Gratitude and generosity are good antidotes to the anxiety of this time. So, we are sympathetic to the notion that those bearing increased workplace risks ought to be compensated for their risk. But as economists, we suspect they are.

The economic notion of compensating-wage distinctions goes back to Adam Smith, who stated the “wages of labour vary with the ease or hardship, the cleanliness or dirtiness … of the employment.” Smith tells us the tailor earns less than the weaver because the tailor’s “work is much easier.” The weaver earns less than the blacksmith because the weaver’s work is “not easier, but cleaner.” The blacksmith, in turn, earns less than the collier (coal miner) because the blacksmith’s work is “not as dirty, less dangerous, carried out in day-light and above ground.”
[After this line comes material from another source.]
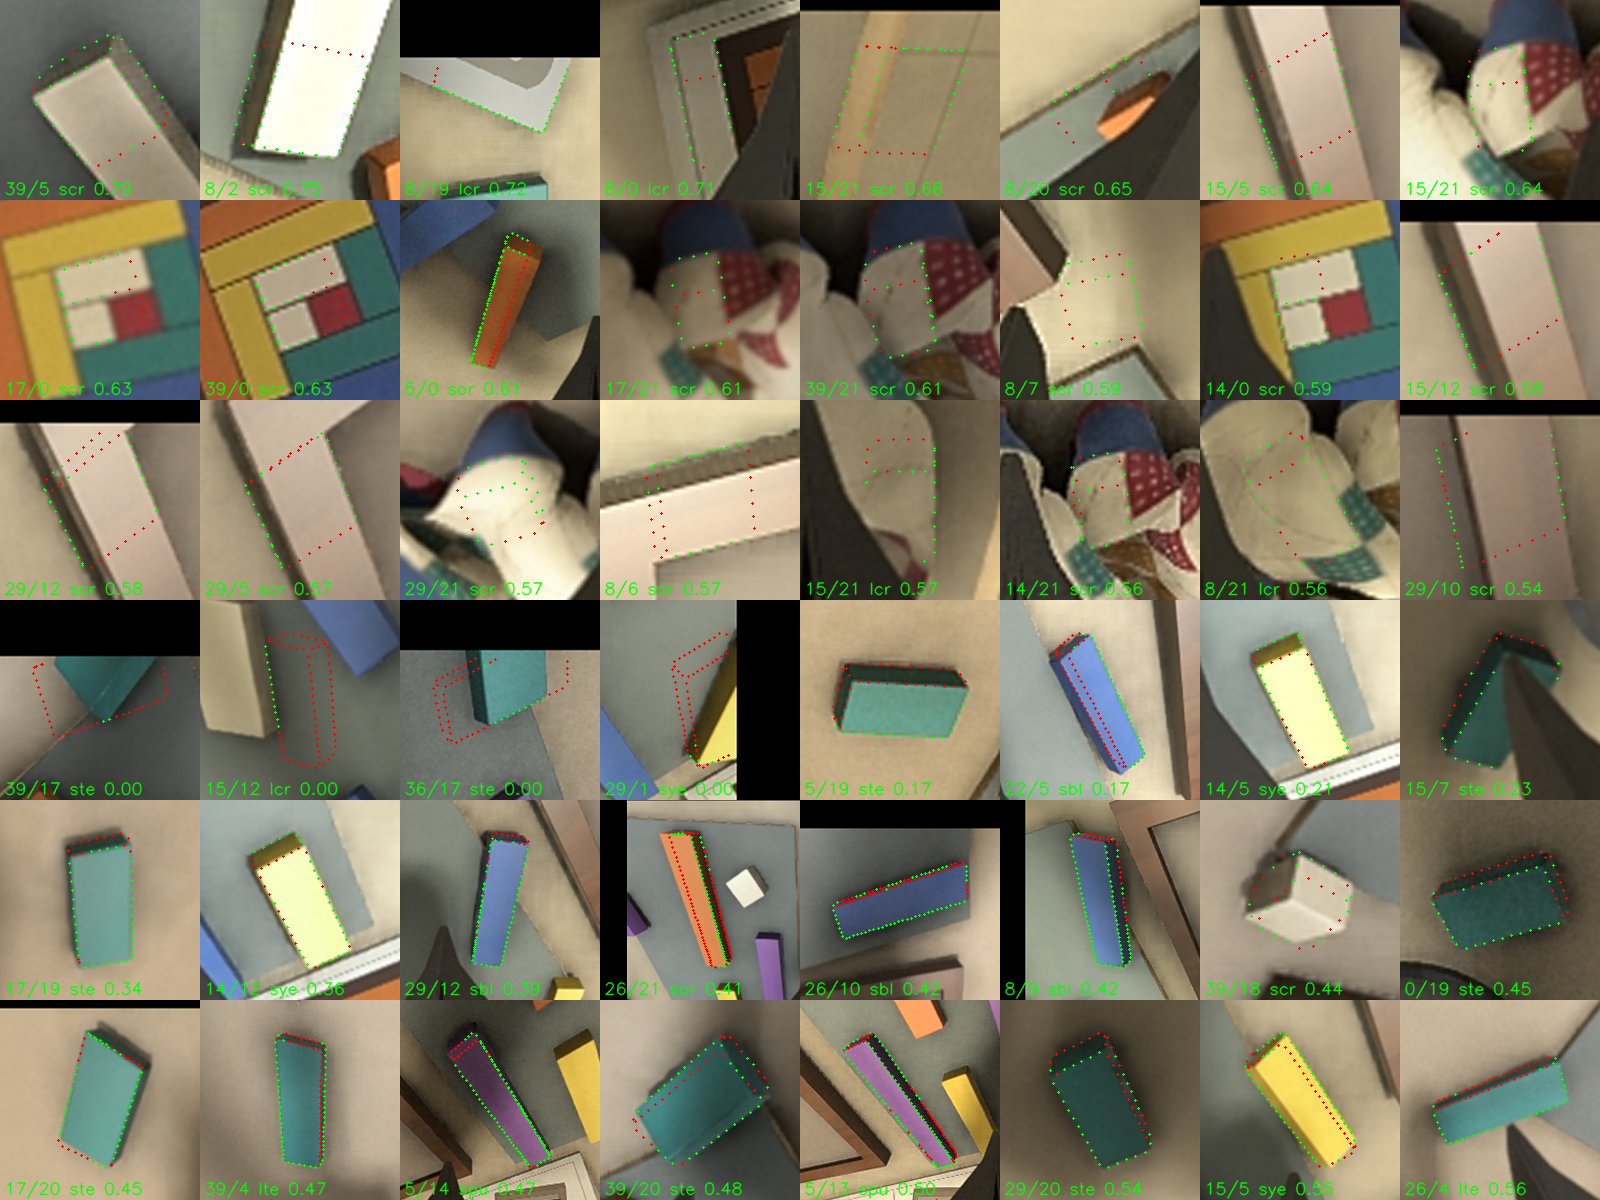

Recent stories of wage hikes, sign-on bonuses and hazard pay in many unskilled and semi-skilled jobs are consistent with Smith’s hypothesis. The irony is that, while the ranks of the newly unemployed have skyrocketed to historic proportions, some firms in warehousing, retail and home delivery are desperate for more workers. So, these firms raise wages because that is the quickest and most effective way to attract new workers. That there are heightened risks to those jobs adds to this upward wage pressure.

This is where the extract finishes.